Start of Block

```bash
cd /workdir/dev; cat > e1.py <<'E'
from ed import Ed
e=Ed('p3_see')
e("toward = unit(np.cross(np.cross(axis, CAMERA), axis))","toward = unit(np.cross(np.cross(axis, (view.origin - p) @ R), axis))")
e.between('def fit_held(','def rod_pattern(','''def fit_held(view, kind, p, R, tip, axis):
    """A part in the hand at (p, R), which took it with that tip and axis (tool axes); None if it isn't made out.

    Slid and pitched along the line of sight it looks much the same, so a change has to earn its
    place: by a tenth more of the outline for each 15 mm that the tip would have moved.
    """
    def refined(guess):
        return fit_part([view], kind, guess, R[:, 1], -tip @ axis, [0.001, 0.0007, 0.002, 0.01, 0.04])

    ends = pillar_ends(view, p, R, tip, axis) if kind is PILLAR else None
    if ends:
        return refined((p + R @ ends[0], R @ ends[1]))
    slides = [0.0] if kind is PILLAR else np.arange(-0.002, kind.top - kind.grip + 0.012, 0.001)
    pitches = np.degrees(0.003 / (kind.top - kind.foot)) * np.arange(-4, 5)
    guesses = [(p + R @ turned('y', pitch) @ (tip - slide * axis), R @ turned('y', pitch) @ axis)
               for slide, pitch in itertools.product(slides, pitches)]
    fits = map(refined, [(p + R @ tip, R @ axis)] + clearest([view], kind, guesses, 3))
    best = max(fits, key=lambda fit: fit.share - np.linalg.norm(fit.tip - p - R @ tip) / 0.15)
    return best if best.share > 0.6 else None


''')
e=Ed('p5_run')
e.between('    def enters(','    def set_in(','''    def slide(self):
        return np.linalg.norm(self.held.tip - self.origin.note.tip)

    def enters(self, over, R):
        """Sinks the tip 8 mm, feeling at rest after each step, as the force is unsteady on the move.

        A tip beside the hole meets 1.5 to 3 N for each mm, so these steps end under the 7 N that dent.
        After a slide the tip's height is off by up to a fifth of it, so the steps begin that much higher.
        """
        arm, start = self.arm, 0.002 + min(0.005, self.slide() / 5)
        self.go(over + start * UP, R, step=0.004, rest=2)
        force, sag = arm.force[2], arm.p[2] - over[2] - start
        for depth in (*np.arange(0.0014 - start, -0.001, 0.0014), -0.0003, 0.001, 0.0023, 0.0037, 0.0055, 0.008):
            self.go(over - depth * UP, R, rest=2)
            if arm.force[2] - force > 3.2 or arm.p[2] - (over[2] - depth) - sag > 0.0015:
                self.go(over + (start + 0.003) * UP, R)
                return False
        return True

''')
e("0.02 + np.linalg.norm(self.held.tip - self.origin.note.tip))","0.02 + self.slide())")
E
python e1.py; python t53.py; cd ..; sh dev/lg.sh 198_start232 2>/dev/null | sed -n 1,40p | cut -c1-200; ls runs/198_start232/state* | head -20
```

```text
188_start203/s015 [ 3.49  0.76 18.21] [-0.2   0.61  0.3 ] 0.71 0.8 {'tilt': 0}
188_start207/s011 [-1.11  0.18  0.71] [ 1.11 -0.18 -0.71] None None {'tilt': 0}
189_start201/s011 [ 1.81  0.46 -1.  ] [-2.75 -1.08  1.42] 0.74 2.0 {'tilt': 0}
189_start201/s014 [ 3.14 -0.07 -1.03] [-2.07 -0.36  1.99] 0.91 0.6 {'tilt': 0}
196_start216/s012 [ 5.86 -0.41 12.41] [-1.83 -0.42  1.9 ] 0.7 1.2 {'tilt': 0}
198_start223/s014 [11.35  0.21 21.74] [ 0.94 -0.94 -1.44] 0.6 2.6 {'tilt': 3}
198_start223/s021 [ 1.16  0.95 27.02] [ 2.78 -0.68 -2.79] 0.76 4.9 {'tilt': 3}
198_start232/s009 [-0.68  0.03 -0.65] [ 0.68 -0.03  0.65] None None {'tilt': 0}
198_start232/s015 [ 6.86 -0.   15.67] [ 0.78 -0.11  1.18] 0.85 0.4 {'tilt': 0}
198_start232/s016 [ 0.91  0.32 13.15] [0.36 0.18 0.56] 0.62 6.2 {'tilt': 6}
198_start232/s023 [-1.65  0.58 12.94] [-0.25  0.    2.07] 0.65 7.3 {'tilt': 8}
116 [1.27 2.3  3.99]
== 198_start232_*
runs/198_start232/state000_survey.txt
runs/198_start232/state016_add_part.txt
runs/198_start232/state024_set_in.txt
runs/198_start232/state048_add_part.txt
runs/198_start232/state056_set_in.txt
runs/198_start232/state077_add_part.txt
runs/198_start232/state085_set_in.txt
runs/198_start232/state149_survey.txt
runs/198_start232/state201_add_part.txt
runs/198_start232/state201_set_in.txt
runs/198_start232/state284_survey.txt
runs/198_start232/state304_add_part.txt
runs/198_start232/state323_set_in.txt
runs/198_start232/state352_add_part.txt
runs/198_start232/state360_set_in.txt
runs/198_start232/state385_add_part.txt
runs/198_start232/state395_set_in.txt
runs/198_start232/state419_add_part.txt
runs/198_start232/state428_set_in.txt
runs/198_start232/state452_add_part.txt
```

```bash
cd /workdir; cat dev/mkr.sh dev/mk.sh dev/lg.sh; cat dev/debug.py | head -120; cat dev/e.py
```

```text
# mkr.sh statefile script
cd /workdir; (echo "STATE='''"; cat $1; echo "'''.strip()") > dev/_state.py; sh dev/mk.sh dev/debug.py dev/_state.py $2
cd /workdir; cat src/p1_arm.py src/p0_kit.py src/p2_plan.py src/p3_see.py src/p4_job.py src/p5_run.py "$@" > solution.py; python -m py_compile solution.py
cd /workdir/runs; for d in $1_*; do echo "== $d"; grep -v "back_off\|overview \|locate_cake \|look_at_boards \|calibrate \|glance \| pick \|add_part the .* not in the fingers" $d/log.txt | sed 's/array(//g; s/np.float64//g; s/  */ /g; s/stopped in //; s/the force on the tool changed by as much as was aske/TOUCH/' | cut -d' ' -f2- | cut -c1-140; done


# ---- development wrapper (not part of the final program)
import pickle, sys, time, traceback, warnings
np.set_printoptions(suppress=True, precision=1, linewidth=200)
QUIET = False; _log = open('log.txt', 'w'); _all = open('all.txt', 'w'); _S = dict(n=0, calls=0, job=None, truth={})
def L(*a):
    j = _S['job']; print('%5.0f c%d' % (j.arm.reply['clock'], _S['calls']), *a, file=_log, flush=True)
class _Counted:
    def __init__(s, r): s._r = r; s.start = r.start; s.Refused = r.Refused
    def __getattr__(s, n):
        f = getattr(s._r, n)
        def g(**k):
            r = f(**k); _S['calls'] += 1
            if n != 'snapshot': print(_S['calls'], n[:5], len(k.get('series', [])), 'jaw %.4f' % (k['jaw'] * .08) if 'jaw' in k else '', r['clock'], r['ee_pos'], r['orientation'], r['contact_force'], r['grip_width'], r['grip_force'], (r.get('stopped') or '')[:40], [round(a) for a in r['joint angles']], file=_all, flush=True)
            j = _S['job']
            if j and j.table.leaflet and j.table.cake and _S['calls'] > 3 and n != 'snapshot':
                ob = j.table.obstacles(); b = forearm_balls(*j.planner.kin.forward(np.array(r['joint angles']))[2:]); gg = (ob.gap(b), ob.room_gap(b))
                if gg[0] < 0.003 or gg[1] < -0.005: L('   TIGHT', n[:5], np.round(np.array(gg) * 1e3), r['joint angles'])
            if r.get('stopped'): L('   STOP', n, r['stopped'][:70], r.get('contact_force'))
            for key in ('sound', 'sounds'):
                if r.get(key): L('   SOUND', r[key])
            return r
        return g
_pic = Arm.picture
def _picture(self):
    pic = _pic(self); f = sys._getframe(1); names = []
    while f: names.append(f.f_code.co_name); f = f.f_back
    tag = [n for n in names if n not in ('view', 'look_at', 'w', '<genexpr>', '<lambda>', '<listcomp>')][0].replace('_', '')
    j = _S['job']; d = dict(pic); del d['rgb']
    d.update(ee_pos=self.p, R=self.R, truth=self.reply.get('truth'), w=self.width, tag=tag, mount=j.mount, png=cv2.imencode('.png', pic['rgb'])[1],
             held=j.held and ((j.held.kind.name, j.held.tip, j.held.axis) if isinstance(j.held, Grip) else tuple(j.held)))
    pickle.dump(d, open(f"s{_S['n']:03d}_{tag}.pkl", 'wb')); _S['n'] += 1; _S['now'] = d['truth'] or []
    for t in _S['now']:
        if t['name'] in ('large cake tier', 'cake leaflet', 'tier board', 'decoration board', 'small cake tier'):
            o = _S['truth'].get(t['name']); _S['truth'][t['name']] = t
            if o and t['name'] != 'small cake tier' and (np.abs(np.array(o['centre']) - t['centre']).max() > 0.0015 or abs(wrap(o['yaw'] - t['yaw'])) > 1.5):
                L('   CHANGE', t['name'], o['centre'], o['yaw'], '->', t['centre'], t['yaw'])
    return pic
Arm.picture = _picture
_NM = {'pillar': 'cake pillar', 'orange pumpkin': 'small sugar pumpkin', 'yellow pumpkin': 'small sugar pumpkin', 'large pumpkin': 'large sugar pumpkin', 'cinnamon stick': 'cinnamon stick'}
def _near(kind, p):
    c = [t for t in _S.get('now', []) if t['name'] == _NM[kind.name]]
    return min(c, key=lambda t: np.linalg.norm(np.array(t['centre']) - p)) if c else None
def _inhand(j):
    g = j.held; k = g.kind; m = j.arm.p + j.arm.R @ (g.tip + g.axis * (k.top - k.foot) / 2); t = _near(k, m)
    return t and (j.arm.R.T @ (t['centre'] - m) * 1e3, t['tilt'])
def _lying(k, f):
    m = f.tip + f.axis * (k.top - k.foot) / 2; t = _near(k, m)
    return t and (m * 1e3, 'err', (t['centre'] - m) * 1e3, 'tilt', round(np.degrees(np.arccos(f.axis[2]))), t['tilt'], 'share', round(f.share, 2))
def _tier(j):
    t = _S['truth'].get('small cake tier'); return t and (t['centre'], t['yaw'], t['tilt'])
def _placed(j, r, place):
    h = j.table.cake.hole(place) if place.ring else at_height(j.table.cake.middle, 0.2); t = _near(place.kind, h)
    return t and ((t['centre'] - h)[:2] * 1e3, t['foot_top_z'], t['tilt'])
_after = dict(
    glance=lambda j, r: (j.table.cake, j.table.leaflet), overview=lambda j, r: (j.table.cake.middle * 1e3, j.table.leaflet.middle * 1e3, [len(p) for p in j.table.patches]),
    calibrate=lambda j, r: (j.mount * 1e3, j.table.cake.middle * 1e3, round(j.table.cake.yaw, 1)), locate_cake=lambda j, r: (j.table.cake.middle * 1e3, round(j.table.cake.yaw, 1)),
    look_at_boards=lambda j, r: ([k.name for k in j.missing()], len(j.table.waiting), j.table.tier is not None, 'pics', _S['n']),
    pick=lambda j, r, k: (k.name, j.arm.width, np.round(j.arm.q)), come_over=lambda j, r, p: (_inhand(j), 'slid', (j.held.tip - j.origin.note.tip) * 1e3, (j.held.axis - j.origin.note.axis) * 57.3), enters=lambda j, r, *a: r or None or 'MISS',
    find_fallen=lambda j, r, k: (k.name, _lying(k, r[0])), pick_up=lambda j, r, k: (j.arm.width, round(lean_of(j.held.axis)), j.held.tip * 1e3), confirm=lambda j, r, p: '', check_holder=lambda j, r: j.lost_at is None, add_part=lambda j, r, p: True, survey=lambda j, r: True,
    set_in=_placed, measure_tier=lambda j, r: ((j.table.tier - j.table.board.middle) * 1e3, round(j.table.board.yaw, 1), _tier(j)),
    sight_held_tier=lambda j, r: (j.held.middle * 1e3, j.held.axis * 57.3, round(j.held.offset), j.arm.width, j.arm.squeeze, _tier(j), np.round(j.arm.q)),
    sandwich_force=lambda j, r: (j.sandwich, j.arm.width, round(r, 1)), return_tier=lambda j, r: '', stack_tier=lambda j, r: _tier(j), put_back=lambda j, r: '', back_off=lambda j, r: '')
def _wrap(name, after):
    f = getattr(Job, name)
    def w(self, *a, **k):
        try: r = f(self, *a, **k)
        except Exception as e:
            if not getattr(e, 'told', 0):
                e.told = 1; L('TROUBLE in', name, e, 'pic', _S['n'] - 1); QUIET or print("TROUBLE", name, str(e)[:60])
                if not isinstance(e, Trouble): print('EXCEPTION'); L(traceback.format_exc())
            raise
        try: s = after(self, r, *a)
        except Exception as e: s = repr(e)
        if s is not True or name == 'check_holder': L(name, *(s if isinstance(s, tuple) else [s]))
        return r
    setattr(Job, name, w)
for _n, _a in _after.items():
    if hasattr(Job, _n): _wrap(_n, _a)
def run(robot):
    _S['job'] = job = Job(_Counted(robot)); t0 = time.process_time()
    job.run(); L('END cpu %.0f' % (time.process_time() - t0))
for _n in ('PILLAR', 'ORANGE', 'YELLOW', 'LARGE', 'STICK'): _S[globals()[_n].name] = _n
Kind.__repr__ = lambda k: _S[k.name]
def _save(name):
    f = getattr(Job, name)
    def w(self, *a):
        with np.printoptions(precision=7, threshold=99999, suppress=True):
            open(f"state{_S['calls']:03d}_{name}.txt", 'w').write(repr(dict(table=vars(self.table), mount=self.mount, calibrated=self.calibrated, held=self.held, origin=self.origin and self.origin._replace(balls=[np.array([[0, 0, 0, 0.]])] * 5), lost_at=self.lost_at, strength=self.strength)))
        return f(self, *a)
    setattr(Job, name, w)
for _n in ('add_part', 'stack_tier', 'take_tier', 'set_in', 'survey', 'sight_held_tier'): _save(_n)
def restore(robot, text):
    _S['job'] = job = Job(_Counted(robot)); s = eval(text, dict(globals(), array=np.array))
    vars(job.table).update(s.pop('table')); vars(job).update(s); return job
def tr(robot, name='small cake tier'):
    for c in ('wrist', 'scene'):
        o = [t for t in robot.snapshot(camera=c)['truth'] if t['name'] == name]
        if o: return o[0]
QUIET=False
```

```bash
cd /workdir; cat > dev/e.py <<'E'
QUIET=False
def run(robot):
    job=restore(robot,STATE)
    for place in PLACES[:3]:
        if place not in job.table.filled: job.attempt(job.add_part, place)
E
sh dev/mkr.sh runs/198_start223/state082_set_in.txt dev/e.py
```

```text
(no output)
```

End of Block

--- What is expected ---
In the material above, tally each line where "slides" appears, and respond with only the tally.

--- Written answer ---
2